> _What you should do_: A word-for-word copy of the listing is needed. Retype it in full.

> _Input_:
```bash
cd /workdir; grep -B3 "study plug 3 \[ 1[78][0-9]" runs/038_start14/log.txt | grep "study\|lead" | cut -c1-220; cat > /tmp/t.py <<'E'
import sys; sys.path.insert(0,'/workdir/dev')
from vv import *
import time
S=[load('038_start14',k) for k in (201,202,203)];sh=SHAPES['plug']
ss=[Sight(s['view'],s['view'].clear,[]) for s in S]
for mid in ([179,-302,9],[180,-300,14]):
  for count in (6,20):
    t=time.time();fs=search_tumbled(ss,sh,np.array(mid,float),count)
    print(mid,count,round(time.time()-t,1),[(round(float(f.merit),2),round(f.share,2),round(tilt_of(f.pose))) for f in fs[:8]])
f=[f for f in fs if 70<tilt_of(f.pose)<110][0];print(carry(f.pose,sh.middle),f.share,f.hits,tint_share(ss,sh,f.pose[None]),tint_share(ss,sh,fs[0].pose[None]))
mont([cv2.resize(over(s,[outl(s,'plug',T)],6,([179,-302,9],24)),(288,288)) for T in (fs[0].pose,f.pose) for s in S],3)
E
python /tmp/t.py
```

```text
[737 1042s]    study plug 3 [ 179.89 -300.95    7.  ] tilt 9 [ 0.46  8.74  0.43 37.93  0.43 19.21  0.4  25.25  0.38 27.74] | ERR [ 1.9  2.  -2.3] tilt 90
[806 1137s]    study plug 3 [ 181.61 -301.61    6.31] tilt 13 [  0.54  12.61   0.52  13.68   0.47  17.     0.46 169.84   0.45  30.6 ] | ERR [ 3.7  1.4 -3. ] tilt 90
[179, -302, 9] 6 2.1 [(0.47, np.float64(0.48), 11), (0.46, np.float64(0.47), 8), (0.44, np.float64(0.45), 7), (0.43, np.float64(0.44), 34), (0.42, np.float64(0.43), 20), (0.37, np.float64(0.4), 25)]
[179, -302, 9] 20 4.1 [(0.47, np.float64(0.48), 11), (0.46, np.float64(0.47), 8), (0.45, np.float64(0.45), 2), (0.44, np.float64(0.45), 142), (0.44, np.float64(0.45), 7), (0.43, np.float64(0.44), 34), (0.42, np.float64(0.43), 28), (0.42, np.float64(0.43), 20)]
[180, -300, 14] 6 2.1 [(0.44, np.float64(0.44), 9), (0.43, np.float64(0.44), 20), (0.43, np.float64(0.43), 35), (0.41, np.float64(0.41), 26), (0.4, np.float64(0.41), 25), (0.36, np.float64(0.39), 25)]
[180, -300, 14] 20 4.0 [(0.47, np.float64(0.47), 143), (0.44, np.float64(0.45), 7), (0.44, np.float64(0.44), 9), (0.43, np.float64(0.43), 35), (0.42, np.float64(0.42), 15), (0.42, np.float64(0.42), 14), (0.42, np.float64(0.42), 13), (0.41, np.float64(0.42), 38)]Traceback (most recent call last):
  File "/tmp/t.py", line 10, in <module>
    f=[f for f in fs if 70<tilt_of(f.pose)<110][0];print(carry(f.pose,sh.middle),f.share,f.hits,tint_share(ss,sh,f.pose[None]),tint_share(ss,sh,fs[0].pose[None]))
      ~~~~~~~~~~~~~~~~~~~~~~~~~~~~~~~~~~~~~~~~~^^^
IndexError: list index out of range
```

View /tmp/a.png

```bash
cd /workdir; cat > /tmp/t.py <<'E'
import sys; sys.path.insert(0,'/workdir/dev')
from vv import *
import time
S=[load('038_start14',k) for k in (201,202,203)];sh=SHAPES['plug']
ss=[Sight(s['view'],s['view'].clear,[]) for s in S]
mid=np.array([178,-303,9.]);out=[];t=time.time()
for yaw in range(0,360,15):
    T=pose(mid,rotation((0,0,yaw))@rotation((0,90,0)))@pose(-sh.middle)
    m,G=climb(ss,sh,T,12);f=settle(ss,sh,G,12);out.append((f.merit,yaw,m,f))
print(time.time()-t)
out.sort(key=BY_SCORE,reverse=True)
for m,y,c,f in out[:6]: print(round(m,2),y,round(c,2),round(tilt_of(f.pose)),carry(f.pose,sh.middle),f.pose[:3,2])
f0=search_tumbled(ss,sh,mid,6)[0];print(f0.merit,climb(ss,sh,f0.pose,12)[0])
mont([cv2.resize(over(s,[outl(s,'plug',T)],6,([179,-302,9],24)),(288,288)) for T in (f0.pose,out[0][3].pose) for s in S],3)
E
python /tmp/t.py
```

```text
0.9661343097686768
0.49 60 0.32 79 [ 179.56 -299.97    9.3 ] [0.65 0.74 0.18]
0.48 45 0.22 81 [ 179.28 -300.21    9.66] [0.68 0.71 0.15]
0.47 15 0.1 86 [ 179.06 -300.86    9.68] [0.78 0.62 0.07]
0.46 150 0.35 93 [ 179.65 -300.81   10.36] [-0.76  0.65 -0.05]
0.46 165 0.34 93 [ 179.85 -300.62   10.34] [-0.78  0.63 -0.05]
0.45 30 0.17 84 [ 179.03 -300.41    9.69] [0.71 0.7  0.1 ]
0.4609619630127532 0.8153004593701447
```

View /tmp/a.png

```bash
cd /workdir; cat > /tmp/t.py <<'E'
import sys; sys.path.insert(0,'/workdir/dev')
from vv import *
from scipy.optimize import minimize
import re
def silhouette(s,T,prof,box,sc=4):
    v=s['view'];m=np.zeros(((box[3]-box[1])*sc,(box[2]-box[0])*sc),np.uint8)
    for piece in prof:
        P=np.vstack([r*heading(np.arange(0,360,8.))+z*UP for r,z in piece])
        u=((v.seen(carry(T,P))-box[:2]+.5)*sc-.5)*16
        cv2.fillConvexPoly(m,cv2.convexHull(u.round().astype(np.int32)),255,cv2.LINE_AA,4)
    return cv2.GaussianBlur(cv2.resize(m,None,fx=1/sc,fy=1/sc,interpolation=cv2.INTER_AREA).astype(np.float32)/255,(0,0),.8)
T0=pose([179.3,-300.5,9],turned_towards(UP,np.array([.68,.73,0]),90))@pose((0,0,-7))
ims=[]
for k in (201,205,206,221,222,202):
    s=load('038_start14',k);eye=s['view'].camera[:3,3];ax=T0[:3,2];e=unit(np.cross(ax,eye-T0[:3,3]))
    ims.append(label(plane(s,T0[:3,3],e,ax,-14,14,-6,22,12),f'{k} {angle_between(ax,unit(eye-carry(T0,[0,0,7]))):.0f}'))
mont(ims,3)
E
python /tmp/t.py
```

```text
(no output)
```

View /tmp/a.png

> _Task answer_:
```bash
cd /workdir; grep -B3 "study plug 3 \[ 1[78][0-9]" runs/038_start14/log.txt | grep "study\|lead" | cut -c1-220; cat > /tmp/t.py <<'E'
import sys; sys.path.insert(0,'/workdir/dev')
from vv import *
import time
S=[load('038_start14',k) for k in (201,202,203)];sh=SHAPES['plug']
ss=[Sight(s['view'],s['view'].clear,[]) for s in S]
for mid in ([179,-302,9],[180,-300,14]):
  for count in (6,20):
    t=time.time();fs=search_tumbled(ss,sh,np.array(mid,float),count)
    print(mid,count,round(time.time()-t,1),[(round(float(f.merit),2),round(f.share,2),round(tilt_of(f.pose))) for f in fs[:8]])
f=[f for f in fs if 70<tilt_of(f.pose)<110][0];print(carry(f.pose,sh.middle),f.share,f.hits,tint_share(ss,sh,f.pose[None]),tint_share(ss,sh,fs[0].pose[None]))
mont([cv2.resize(over(s,[outl(s,'plug',T)],6,([179,-302,9],24)),(288,288)) for T in (fs[0].pose,f.pose) for s in S],3)
E
python /tmp/t.py
```

```text
[737 1042s]    study plug 3 [ 179.89 -300.95    7.  ] tilt 9 [ 0.46  8.74  0.43 37.93  0.43 19.21  0.4  25.25  0.38 27.74] | ERR [ 1.9  2.  -2.3] tilt 90
[806 1137s]    study plug 3 [ 181.61 -301.61    6.31] tilt 13 [  0.54  12.61   0.52  13.68   0.47  17.     0.46 169.84   0.45  30.6 ] | ERR [ 3.7  1.4 -3. ] tilt 90
[179, -302, 9] 6 2.1 [(0.47, np.float64(0.48), 11), (0.46, np.float64(0.47), 8), (0.44, np.float64(0.45), 7), (0.43, np.float64(0.44), 34), (0.42, np.float64(0.43), 20), (0.37, np.float64(0.4), 25)]
[179, -302, 9] 20 4.1 [(0.47, np.float64(0.48), 11), (0.46, np.float64(0.47), 8), (0.45, np.float64(0.45), 2), (0.44, np.float64(0.45), 142), (0.44, np.float64(0.45), 7), (0.43, np.float64(0.44), 34), (0.42, np.float64(0.43), 28), (0.42, np.float64(0.43), 20)]
[180, -300, 14] 6 2.1 [(0.44, np.float64(0.44), 9), (0.43, np.float64(0.44), 20), (0.43, np.float64(0.43), 35), (0.41, np.float64(0.41), 26), (0.4, np.float64(0.41), 25), (0.36, np.float64(0.39), 25)]
[180, -300, 14] 20 4.0 [(0.47, np.float64(0.47), 143), (0.44, np.float64(0.45), 7), (0.44, np.float64(0.44), 9), (0.43, np.float64(0.43), 35), (0.42, np.float64(0.42), 15), (0.42, np.float64(0.42), 14), (0.42, np.float64(0.42), 13), (0.41, np.float64(0.42), 38)]Traceback (most recent call last):
  File "/tmp/t.py", line 10, in <module>
    f=[f for f in fs if 70<tilt_of(f.pose)<110][0];print(carry(f.pose,sh.middle),f.share,f.hits,tint_share(ss,sh,f.pose[None]),tint_share(ss,sh,fs[0].pose[None]))
      ~~~~~~~~~~~~~~~~~~~~~~~~~~~~~~~~~~~~~~~~~^^^
IndexError: list index out of range
```

View /tmp/a.png

```bash
cd /workdir; cat > /tmp/t.py <<'E'
import sys; sys.path.insert(0,'/workdir/dev')
from vv import *
import time
S=[load('038_start14',k) for k in (201,202,203)];sh=SHAPES['plug']
ss=[Sight(s['view'],s['view'].clear,[]) for s in S]
mid=np.array([178,-303,9.]);out=[];t=time.time()
for yaw in range(0,360,15):
    T=pose(mid,rotation((0,0,yaw))@rotation((0,90,0)))@pose(-sh.middle)
    m,G=climb(ss,sh,T,12);f=settle(ss,sh,G,12);out.append((f.merit,yaw,m,f))
print(time.time()-t)
out.sort(key=BY_SCORE,reverse=True)
for m,y,c,f in out[:6]: print(round(m,2),y,round(c,2),round(tilt_of(f.pose)),carry(f.pose,sh.middle),f.pose[:3,2])
f0=search_tumbled(ss,sh,mid,6)[0];print(f0.merit,climb(ss,sh,f0.pose,12)[0])
mont([cv2.resize(over(s,[outl(s,'plug',T)],6,([179,-302,9],24)),(288,288)) for T in (f0.pose,out[0][3].pose) for s in S],3)
E
python /tmp/t.py
```

```text
0.9661343097686768
0.49 60 0.32 79 [ 179.56 -299.97    9.3 ] [0.65 0.74 0.18]
0.48 45 0.22 81 [ 179.28 -300.21    9.66] [0.68 0.71 0.15]
0.47 15 0.1 86 [ 179.06 -300.86    9.68] [0.78 0.62 0.07]
0.46 150 0.35 93 [ 179.65 -300.81   10.36] [-0.76  0.65 -0.05]
0.46 165 0.34 93 [ 179.85 -300.62   10.34] [-0.78  0.63 -0.05]
0.45 30 0.17 84 [ 179.03 -300.41    9.69] [0.71 0.7  0.1 ]
0.4609619630127532 0.8153004593701447
```

View /tmp/a.png

```bash
cd /workdir; cat > /tmp/t.py <<'E'
import sys; sys.path.insert(0,'/workdir/dev')
from vv import *
from scipy.optimize import minimize
import re
def silhouette(s,T,prof,box,sc=4):
    v=s['view'];m=np.zeros(((box[3]-box[1])*sc,(box[2]-box[0])*sc),np.uint8)
    for piece in prof:
        P=np.vstack([r*heading(np.arange(0,360,8.))+z*UP for r,z in piece])
        u=((v.seen(carry(T,P))-box[:2]+.5)*sc-.5)*16
        cv2.fillConvexPoly(m,cv2.convexHull(u.round().astype(np.int32)),255,cv2.LINE_AA,4)
    return cv2.GaussianBlur(cv2.resize(m,None,fx=1/sc,fy=1/sc,interpolation=cv2.INTER_AREA).astype(np.float32)/255,(0,0),.8)
T0=pose([179.3,-300.5,9],turned_towards(UP,np.array([.68,.73,0]),90))@pose((0,0,-7))
ims=[]
for k in (201,205,206,221,222,202):
    s=load('038_start14',k);eye=s['view'].camera[:3,3];ax=T0[:3,2];e=unit(np.cross(ax,eye-T0[:3,3]))
    ims.append(label(plane(s,T0[:3,3],e,ax,-14,14,-6,22,12),f'{k} {angle_between(ax,unit(eye-carry(T0,[0,0,7]))):.0f}'))
mont(ims,3)
E
python /tmp/t.py
```

```text
(no output)
```

View /tmp/a.png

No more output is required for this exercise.